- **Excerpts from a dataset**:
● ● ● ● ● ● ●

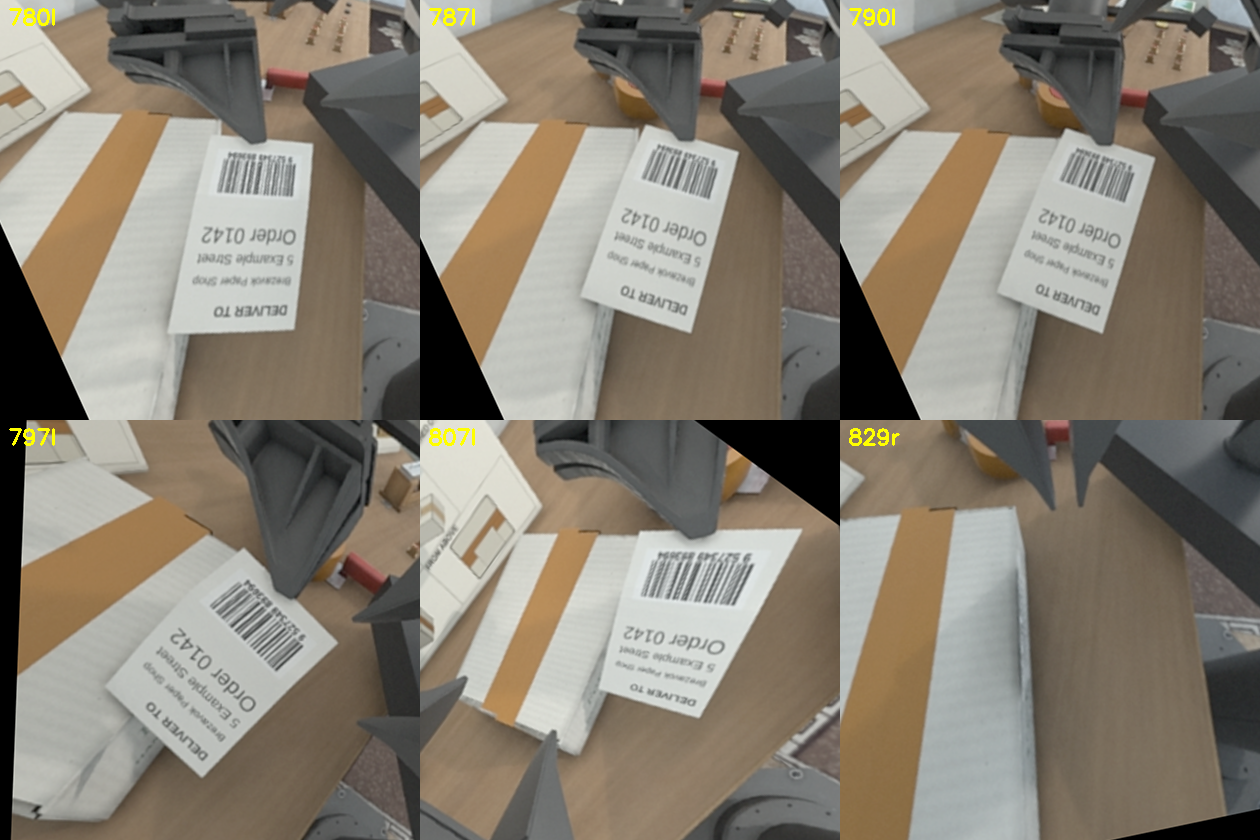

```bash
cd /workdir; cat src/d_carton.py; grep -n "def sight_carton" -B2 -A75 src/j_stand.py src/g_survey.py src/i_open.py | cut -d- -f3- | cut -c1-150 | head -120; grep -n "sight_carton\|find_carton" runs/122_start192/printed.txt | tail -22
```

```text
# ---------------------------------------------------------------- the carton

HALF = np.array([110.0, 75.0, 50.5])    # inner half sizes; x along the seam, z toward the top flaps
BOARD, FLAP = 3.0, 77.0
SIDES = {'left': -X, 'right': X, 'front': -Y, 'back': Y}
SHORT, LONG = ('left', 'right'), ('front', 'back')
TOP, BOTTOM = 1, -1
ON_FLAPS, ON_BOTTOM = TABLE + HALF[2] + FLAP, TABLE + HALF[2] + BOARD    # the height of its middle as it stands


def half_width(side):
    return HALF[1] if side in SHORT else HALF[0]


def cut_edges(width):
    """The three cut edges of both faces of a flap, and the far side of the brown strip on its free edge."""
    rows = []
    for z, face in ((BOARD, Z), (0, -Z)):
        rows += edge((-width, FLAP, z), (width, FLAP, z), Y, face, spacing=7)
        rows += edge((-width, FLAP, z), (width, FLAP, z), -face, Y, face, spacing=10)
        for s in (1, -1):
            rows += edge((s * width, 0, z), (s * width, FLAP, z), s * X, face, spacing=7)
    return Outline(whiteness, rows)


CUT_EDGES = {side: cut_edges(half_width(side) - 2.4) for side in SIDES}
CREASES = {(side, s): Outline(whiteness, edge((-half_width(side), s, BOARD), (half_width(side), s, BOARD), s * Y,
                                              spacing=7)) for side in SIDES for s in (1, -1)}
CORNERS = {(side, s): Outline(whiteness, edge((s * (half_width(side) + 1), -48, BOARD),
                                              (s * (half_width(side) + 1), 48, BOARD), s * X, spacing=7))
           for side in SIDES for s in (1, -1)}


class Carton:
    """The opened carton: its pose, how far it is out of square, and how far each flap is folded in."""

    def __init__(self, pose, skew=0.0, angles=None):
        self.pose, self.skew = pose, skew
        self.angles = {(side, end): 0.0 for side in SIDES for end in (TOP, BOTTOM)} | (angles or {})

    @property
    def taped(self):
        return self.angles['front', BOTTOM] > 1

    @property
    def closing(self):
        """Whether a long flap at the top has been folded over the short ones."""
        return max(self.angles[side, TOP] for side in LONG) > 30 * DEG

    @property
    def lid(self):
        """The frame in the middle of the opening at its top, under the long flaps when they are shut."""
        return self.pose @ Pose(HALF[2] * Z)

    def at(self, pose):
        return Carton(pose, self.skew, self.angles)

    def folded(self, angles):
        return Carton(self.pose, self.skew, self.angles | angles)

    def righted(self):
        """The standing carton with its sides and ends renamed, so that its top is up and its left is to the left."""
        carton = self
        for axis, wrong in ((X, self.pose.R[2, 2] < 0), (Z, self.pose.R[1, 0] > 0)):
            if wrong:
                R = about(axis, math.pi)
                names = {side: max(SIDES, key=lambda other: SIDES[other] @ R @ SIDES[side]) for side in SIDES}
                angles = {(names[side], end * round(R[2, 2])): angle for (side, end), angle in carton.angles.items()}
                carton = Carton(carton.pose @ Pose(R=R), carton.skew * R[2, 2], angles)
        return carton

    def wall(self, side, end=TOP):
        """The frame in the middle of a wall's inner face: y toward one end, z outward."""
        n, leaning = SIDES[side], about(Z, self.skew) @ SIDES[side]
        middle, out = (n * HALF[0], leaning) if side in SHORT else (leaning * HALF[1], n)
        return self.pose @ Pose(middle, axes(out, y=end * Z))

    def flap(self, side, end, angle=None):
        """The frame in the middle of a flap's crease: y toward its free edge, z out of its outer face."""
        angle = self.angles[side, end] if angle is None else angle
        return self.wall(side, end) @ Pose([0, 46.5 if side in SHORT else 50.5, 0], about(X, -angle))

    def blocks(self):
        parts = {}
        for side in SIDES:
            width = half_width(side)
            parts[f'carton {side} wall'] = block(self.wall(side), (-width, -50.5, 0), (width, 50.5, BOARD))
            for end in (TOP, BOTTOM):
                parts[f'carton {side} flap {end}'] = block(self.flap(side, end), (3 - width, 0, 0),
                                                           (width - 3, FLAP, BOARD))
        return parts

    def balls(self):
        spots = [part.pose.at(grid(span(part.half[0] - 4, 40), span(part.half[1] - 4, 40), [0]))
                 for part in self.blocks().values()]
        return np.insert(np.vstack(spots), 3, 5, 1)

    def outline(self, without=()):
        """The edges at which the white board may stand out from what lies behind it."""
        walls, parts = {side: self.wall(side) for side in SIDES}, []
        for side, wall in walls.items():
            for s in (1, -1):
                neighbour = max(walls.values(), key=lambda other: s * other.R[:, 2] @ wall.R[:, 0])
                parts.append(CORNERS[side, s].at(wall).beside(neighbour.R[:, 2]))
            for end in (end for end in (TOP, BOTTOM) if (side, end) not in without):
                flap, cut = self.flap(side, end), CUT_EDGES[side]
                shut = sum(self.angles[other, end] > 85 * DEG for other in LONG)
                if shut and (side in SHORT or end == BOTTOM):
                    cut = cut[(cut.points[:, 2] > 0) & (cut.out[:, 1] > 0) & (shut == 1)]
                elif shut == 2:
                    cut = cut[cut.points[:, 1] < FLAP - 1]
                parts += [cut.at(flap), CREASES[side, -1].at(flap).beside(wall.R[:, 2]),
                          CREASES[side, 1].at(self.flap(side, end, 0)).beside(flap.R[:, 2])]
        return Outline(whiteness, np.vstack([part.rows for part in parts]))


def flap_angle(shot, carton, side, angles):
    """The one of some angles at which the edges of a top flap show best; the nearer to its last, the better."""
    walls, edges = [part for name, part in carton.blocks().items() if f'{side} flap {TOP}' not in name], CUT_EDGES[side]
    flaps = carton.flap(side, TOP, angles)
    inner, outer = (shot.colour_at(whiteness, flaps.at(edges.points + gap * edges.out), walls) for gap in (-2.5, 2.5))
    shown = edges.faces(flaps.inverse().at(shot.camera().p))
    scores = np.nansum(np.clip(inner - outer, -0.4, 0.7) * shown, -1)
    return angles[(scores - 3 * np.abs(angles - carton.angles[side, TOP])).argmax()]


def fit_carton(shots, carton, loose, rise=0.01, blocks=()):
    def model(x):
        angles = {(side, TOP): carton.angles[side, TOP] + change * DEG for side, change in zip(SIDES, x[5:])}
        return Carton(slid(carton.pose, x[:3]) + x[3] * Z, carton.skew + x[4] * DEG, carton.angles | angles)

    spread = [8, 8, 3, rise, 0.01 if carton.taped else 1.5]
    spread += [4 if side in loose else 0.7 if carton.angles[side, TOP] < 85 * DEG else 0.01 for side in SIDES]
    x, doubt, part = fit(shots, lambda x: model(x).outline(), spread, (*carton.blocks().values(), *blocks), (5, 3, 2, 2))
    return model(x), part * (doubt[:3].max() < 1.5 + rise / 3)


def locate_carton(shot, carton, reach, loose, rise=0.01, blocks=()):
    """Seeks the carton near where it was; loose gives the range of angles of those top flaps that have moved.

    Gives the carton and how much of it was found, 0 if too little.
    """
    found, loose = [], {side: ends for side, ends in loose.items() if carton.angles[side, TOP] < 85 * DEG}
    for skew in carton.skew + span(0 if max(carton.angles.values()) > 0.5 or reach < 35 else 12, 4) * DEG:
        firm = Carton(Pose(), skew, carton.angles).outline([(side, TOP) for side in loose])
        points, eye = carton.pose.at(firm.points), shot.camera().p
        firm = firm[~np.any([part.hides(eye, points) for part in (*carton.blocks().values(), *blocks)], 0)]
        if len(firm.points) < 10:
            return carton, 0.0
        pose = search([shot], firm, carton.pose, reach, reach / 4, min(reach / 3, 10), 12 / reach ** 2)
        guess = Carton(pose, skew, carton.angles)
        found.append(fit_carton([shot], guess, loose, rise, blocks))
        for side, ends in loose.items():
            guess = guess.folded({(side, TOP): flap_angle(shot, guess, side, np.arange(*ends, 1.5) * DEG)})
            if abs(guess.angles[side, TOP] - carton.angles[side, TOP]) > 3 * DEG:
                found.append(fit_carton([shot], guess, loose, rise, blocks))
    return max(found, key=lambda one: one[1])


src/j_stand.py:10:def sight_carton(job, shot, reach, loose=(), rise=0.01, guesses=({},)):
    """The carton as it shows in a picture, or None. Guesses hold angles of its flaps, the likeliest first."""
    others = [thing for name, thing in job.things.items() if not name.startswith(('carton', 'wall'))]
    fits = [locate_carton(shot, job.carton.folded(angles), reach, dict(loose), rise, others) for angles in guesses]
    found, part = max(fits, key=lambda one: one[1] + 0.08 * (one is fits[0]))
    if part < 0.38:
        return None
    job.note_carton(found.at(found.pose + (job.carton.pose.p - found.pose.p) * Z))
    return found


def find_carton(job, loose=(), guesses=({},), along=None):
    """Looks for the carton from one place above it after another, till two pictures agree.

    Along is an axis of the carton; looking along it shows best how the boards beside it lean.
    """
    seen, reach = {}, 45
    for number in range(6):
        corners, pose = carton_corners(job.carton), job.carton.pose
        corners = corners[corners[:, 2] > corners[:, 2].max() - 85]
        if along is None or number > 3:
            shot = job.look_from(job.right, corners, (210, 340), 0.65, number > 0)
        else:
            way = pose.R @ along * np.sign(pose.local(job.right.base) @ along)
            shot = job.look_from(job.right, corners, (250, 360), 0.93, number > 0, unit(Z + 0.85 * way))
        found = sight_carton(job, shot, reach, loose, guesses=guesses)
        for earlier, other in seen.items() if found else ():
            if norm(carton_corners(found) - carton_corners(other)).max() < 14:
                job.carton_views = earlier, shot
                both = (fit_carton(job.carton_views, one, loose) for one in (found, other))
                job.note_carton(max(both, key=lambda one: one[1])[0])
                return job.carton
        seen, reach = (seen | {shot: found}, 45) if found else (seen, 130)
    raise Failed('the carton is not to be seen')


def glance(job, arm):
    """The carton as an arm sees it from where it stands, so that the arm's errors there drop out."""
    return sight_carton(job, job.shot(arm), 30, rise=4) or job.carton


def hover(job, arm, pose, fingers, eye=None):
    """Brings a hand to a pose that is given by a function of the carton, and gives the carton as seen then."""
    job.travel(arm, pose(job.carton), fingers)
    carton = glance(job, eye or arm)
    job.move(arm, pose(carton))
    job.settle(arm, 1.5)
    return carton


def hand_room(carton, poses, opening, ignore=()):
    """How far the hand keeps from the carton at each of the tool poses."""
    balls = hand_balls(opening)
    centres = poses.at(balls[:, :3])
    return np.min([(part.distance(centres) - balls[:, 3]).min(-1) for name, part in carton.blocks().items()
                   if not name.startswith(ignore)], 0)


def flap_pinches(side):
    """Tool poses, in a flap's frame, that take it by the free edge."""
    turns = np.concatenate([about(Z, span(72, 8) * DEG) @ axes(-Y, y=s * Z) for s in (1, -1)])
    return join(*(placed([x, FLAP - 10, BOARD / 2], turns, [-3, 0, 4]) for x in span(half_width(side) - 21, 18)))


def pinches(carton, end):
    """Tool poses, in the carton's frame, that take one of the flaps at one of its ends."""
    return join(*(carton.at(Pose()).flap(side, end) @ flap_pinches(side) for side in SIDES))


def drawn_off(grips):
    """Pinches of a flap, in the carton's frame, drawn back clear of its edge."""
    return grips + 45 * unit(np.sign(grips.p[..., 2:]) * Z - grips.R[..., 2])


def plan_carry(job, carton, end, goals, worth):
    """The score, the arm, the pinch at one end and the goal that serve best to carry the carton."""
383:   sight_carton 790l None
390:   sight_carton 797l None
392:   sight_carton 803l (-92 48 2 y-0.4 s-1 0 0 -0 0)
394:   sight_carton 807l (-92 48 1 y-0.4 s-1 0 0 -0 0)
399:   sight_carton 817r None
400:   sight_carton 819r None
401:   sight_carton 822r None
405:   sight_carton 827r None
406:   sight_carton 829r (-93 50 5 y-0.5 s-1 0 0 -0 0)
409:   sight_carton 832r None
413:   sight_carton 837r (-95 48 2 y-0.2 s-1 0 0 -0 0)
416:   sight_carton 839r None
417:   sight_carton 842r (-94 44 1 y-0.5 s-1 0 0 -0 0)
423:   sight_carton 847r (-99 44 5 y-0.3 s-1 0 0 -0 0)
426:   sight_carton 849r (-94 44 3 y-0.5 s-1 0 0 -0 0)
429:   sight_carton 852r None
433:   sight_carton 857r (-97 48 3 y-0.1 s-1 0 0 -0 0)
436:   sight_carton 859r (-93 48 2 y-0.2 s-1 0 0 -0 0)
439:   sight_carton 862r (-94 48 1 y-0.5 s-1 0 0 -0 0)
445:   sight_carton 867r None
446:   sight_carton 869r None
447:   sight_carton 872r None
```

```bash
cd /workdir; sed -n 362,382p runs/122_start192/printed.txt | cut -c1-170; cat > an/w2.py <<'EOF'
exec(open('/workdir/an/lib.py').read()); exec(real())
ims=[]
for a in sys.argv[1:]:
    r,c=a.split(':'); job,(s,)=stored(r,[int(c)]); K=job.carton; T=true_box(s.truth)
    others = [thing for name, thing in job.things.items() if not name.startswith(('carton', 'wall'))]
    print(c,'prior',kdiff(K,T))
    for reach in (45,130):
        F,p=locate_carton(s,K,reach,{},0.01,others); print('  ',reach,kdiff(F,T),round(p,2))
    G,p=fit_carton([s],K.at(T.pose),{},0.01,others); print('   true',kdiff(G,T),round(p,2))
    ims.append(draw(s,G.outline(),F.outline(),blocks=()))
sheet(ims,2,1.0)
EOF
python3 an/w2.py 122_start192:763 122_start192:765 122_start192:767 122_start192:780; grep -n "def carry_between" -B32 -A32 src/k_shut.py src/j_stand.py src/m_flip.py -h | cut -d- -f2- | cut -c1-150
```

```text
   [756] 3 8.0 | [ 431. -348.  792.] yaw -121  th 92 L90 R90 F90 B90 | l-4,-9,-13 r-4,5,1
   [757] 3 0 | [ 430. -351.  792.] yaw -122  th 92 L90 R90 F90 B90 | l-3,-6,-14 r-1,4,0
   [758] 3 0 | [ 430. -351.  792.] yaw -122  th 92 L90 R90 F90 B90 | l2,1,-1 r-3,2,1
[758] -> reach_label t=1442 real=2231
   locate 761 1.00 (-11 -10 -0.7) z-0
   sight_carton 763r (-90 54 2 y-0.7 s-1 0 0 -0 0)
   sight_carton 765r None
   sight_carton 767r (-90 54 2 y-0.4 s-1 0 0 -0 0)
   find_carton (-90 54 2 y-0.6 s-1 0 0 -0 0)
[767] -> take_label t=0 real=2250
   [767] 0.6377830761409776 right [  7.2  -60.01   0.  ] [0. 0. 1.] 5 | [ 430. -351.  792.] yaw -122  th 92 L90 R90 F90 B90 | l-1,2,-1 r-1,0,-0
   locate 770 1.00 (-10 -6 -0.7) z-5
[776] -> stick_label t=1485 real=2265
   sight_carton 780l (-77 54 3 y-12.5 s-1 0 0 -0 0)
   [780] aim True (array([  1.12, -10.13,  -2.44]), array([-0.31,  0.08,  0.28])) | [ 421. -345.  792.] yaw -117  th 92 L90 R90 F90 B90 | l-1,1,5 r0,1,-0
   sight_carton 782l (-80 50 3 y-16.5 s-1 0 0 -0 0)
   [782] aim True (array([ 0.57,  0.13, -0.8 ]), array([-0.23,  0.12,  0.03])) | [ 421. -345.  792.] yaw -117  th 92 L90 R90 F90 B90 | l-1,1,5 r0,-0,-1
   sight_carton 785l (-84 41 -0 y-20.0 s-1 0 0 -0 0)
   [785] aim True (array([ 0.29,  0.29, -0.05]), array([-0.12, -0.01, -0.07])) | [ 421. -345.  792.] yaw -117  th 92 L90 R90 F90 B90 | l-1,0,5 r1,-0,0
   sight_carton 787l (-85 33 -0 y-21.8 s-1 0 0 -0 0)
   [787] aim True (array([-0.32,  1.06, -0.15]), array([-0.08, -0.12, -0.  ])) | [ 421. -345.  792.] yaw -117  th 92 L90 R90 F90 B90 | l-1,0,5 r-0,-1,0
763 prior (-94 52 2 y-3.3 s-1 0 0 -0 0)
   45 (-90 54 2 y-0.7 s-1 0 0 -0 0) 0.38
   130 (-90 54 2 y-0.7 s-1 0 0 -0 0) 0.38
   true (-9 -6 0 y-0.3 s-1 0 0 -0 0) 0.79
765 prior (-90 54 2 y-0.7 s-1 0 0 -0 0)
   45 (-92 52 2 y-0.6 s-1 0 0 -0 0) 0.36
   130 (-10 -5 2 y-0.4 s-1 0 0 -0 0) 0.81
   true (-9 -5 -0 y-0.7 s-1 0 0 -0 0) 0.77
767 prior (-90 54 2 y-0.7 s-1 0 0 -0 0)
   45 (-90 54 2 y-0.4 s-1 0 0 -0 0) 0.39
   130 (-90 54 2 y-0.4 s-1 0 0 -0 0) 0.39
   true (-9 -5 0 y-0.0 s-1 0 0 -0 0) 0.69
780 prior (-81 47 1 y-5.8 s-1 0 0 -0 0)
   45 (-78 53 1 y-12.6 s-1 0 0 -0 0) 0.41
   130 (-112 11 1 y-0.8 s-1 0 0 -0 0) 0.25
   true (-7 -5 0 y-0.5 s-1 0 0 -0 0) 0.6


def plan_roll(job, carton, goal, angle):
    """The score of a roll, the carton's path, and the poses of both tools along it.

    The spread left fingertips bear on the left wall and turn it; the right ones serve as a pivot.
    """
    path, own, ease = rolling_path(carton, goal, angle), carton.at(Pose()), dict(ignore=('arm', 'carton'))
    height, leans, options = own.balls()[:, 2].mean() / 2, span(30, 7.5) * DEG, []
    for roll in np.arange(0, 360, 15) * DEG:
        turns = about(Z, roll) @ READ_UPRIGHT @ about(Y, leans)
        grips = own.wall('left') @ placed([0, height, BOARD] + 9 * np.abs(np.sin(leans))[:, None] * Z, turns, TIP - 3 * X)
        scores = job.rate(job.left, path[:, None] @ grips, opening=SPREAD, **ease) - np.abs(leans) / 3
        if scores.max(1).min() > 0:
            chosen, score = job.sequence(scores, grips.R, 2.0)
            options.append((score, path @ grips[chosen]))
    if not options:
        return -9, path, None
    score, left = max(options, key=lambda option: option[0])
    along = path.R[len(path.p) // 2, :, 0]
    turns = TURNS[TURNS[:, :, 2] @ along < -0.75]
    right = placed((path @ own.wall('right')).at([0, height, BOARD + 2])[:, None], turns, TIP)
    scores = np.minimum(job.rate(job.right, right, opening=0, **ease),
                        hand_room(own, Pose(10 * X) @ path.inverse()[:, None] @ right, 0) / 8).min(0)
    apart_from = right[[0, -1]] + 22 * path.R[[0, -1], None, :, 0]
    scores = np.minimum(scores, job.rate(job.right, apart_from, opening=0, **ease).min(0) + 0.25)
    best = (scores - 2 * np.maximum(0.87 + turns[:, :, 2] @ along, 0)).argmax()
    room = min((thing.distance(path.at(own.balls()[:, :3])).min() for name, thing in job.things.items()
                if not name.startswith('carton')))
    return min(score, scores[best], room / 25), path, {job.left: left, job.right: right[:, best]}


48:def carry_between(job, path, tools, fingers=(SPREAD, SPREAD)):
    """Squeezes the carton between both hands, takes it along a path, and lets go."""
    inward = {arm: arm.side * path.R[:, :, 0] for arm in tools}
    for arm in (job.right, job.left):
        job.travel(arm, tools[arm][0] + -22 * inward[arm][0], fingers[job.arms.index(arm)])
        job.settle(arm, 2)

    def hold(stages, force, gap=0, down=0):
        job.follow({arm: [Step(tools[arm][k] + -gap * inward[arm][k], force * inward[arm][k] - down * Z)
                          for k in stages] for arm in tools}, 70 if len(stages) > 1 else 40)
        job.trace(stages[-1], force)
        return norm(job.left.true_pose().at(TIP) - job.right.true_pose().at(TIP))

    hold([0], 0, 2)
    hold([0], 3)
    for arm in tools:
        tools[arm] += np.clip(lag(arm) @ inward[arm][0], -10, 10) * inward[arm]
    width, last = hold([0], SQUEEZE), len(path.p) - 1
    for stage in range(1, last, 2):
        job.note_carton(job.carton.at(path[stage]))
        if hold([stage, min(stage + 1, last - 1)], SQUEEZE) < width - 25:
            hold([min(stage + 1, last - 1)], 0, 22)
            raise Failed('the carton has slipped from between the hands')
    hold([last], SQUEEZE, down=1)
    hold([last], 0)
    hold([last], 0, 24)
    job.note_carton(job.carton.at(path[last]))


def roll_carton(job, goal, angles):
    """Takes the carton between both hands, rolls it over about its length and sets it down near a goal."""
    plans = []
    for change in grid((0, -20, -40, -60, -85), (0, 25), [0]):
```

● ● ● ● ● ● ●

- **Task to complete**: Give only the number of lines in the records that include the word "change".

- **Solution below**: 2